Sono qui seduto da un’ora, non succede nulla, ufficialmente io non sono entrato in questo Paese, mentre materialmente ci sono già da un po’, che cosa faranno di me i Poliziotti ? Ad ogni modo, io sono a Sumatra, davanti agli occhi ho le immagini, come un bambino, di una giungla folta e piena di serpenti velenosi, dove i feroci Dajak scoccano le loro frecce con le punte avvelenate contro i loro nemici. Probabilmente oggi questo non succede più, almeno credo! Dell’Indonesia non so nulla e ogni chilometro di viaggio sarà una nuova scoperta. Mi vorrei dirigere verso il nord del Paese, anche se me l’hanno sconsigliato. A che distanza ci saranno le stazioni di benzina? Sarà transitabile quella strada segnata sulla carta e accetteranno le carte di credito? Ma soprattutto, che cosa diavolo stanno aspettando i Poliziotti? Si avvicina la sera e penso che è il 24 dicembre e domani è Natale, come lo potrò festeggiare in questo paese musulmano? Loro hanno già il loro Hari Raya (il loro anno nuovo), ma io, come posso spiegare che non ho nessuna voglia di passare le ferie alla Polizia, senza parlare la loro lingua? In Indonesia si parla il Bahasa, che è simile alla lingua Malese, ma ho imparato solo alcune parole, come: terima kasi – grazie, selamat pagi – buon giorno e tolong saya – ho bisogno d’aiuto. Ma come spiegargli: fate svelti, voglio andarmene da qui, quando potrò aver quel maledetto timbro sul passaporto ?!?! Cerco di fare due parole con un poliziotto, ma di tutto il suo discorso capisco solo la parola Curniahu. Ma, è il nome della nave che trasporta la mia Guzzi! Allora loro sanno che non sono a piedi e che sta per arrivare anche la moto! Ma come l’hanno saputo? Forse è per questo che mi stanno trattenendo, immaginano che sono qui con qualche mezzo di trasporto, e in attesa di capire che cos’è, non vogliono che vaghi liberamente per Tebingtinggi. Sia come sia, forse tutto andrà bene e mi riuscirà l’entrata dalla porta posteriore (un modo per dire di entrare in un Paese senza tutti i documenti in ordine). Vedo una nave che si avvicina, un poliziotto la controlla con un binocolo, ed ad un certo punto, grida: “Curniahu!”. Adesso tutti si danno un gran da fare, timbrano il mio foglio d’entrata e mi invitano di salire su uno scooter che mi porta per un chilometro lungo costa, dove c’è la dogana.

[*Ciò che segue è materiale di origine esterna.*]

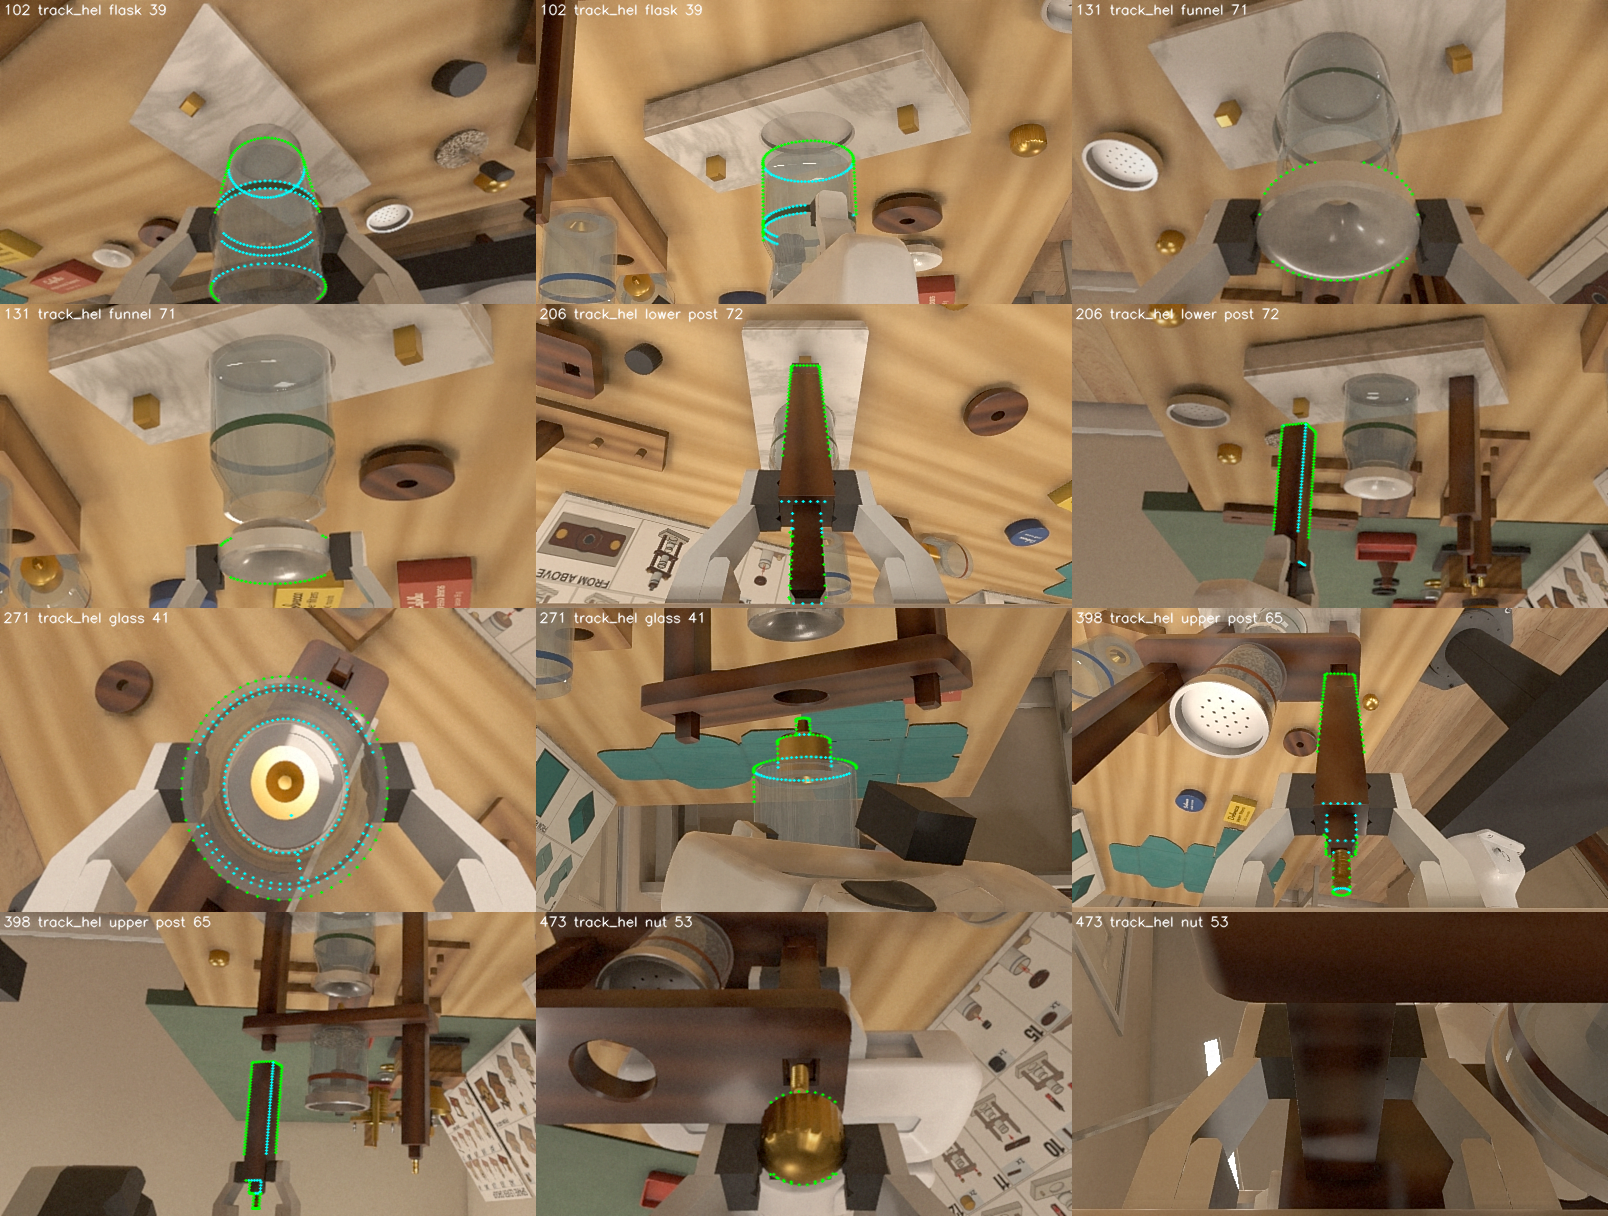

Rigorosa sorveglianza doganale

Entro in un grande hangar, il terreno fangoso finisce nel molo, dove c’è già la mia vecchia conoscenza, la nave da carico Curniahu. La vecchia nave di legno segnata dal tempo attracca al molo con calma. La cabina si trova dietro, e il carico davanti. E’ coperta da una quantità incredibile di sacchi rossi, e sembra un enorme gelato! Salgo sulla nave e cerco la mia moto, ma dappertutto ci sono solo sacchi! “Dov’è la mia moto?!” chiedo a un marinaio e lui punta il dito in mezzo al cumulo di sacchi. Intorno si radunano gli scaricatori con degli “stracci” sulla testa. Se li incontrassi a un posto isolato ed oscuro, mi farebbero paura. Gli “erculei” mi sorridono e mi raccontano qualcosa, che non capisco. Con il cuore in gola, provo a dirgli che la mia moto si trova in mezzo di mucchio di sacchi e loro mi fanno capire che non c’è problema, che sono qui giusto per questo, per scaricare i sacchi della nave. Mi chiamano nella baracca della Dogana, dove c’è una sola tavola. Sopra la tavola si trova un piatto di riso con del sugo. L’ufficiale mi invita a mangiare un po’ della sua cena e siccome è da ieri che non mangio, non me lo faccio ripetere. Mangiamo il riso con le mani, senza fermarci finché è finito, poi mi chiede i documenti. Li prende con le dita tutte unte e li mette nel cassetto, e cerca di spiegarmi qualcosa, ma non capisco assolutamente niente! Poi mi ricordo che il Capitano Amrizal parla inglese, abbiamo parlato ieri mentre caricavamo la moto. “Dove é il capitano?” chiedo invano, ma dopo poco nella baracca entra il Capitano Amrizal. “Dov’e la mia moto?” gli chiedo subito, lui mi risponde, che hanno prima caricato la moto e sopra 200 tonnellate di cipolla!!! “Ma non ti preoccupare”, mi dice, “La moto è al sicuro, è come un uccellino nel suo nido, come ti ho promesso.” Poi spiega tutto ad un ufficiale della Dogana, che poi timbra finalmente i miei documenti e me li restituisce. Così finalmente, la battaglia delle carte è finita, ora rimane solo da trovare la moto in mezzo a tutte quelle cipolle!!!!!!!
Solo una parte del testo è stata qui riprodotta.